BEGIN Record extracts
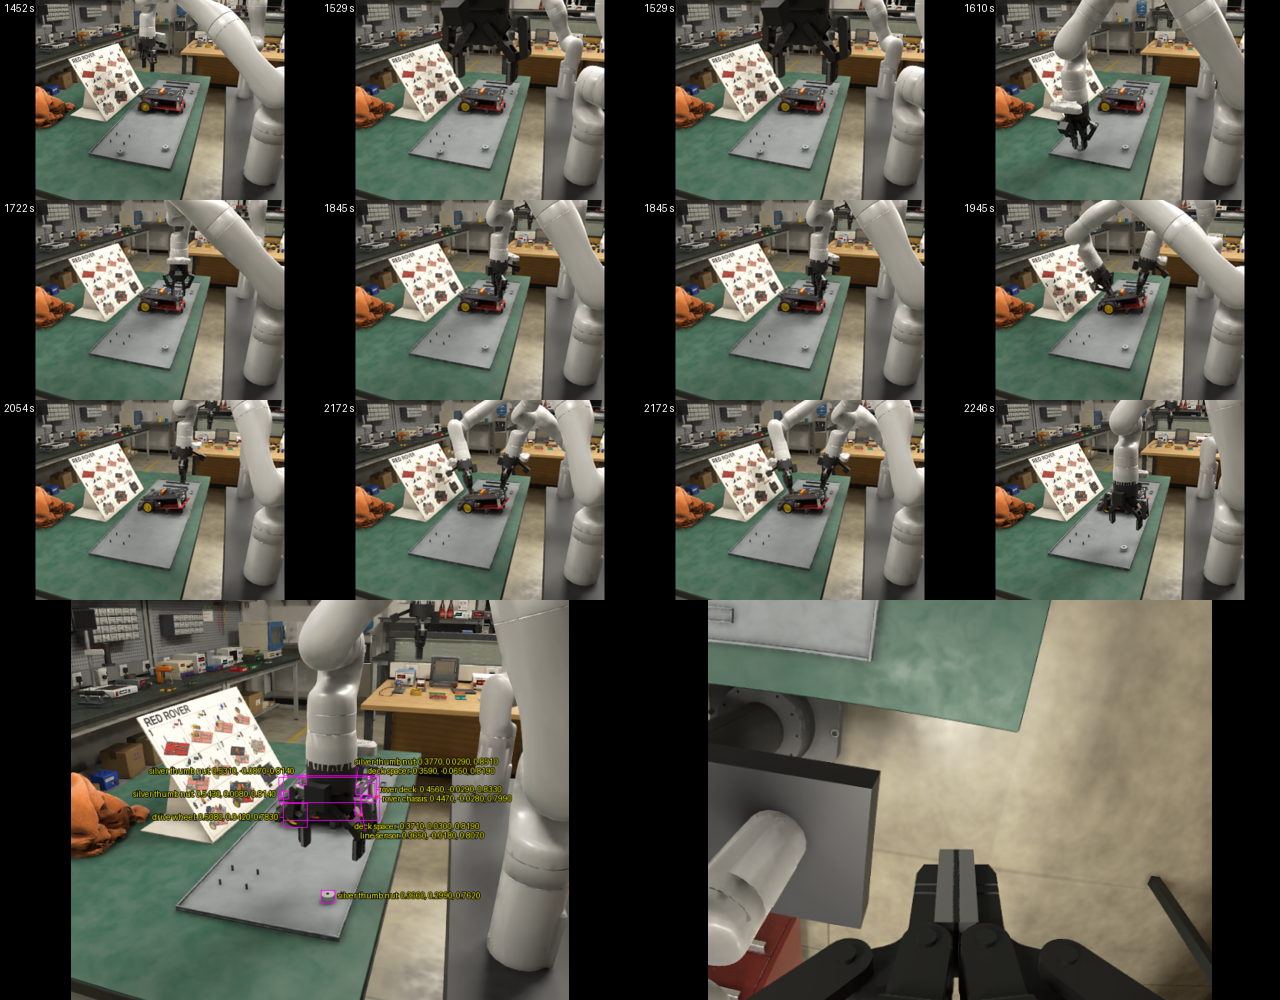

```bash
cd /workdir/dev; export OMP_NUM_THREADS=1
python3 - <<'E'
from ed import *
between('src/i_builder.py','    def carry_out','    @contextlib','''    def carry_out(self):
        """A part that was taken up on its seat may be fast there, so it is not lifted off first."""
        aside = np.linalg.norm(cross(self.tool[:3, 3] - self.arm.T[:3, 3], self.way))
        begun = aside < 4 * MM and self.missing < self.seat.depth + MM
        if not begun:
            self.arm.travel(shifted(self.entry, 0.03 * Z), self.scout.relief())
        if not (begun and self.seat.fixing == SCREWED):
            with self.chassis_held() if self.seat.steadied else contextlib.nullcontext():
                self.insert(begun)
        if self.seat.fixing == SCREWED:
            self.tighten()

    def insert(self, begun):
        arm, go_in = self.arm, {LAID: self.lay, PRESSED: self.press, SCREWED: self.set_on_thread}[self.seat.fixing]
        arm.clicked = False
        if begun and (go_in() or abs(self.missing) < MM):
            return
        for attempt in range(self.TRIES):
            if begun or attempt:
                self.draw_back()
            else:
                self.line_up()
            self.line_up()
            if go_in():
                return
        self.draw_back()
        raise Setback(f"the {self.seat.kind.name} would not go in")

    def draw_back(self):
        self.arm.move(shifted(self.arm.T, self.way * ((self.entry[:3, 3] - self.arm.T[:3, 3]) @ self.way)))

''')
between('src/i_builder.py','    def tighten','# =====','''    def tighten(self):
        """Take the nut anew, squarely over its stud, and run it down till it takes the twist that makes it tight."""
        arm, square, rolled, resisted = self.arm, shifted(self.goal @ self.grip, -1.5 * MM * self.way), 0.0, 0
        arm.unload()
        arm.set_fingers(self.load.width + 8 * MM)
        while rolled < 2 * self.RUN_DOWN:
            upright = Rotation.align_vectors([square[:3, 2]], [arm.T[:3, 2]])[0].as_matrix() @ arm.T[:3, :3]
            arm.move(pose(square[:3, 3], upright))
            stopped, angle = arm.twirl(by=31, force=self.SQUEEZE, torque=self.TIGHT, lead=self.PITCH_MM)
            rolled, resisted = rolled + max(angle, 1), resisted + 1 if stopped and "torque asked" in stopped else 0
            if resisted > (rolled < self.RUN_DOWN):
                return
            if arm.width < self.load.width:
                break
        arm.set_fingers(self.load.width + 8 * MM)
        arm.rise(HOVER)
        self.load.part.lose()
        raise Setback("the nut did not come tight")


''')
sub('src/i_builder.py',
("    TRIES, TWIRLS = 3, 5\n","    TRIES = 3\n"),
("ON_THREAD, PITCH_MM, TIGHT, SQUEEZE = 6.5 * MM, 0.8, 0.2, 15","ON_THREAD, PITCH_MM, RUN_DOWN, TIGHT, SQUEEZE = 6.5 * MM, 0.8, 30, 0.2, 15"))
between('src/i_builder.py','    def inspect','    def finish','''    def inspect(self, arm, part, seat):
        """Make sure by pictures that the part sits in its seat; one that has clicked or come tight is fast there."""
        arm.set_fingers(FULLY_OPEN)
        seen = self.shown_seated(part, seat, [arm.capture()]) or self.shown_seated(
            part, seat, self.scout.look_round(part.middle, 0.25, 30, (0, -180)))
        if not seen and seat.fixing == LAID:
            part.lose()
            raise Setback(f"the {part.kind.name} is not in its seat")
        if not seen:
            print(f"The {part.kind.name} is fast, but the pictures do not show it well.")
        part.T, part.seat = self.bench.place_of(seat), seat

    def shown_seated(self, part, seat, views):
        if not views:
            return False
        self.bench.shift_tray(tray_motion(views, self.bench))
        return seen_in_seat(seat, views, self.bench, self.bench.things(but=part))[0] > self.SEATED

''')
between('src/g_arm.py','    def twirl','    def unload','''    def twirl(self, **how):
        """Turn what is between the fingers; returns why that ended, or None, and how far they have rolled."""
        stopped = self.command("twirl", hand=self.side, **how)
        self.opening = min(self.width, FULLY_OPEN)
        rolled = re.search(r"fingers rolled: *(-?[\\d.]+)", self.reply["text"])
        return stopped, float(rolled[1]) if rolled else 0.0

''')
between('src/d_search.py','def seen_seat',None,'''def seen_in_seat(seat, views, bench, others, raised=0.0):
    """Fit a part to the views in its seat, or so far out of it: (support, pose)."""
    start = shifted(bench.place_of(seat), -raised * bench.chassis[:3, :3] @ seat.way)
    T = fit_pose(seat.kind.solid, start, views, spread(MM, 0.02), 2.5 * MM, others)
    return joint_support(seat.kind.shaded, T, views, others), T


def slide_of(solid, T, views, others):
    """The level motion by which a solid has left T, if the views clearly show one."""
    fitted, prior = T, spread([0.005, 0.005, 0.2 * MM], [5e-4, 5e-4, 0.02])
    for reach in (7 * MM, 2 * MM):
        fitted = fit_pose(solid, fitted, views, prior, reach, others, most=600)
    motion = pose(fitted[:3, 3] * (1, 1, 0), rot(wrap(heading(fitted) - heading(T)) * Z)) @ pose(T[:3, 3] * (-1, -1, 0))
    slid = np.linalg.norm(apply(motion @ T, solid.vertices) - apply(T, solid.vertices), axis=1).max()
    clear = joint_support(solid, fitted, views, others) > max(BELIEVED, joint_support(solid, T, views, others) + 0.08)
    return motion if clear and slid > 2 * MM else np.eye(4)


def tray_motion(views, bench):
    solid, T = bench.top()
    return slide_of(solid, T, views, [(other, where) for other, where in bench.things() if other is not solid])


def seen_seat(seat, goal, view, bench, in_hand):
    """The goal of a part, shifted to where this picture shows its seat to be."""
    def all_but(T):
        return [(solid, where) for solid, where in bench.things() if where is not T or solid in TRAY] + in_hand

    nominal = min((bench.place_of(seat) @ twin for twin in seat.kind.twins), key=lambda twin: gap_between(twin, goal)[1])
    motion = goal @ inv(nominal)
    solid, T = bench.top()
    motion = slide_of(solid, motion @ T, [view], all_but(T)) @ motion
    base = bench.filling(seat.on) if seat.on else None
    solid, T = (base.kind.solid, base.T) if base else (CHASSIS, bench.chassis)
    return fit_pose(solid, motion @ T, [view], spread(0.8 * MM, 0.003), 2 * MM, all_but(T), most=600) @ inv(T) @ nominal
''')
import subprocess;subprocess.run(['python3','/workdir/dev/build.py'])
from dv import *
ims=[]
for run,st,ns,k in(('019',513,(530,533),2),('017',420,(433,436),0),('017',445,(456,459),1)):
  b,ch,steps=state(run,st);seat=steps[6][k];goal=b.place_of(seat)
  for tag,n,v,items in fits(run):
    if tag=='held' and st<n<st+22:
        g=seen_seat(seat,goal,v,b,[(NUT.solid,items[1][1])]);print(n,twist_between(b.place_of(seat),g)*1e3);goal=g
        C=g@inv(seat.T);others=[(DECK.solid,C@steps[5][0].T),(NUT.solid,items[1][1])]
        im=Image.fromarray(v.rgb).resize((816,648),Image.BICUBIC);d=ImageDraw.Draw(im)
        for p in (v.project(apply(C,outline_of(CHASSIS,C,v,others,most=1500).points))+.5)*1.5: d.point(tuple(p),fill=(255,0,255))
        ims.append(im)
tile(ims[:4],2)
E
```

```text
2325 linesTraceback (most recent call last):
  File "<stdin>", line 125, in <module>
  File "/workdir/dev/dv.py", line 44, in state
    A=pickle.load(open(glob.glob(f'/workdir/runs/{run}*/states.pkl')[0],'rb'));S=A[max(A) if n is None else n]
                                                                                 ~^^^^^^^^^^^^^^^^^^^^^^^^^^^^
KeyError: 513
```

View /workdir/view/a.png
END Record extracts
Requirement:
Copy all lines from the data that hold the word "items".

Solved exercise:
  for tag,n,v,items in fits(run):
        g=seen_seat(seat,goal,v,b,[(NUT.solid,items[1][1])]);print(n,twist_between(b.place_of(seat),g)*1e3);goal=g
        C=g@inv(seat.T);others=[(DECK.solid,C@steps[5][0].T),(NUT.solid,items[1][1])]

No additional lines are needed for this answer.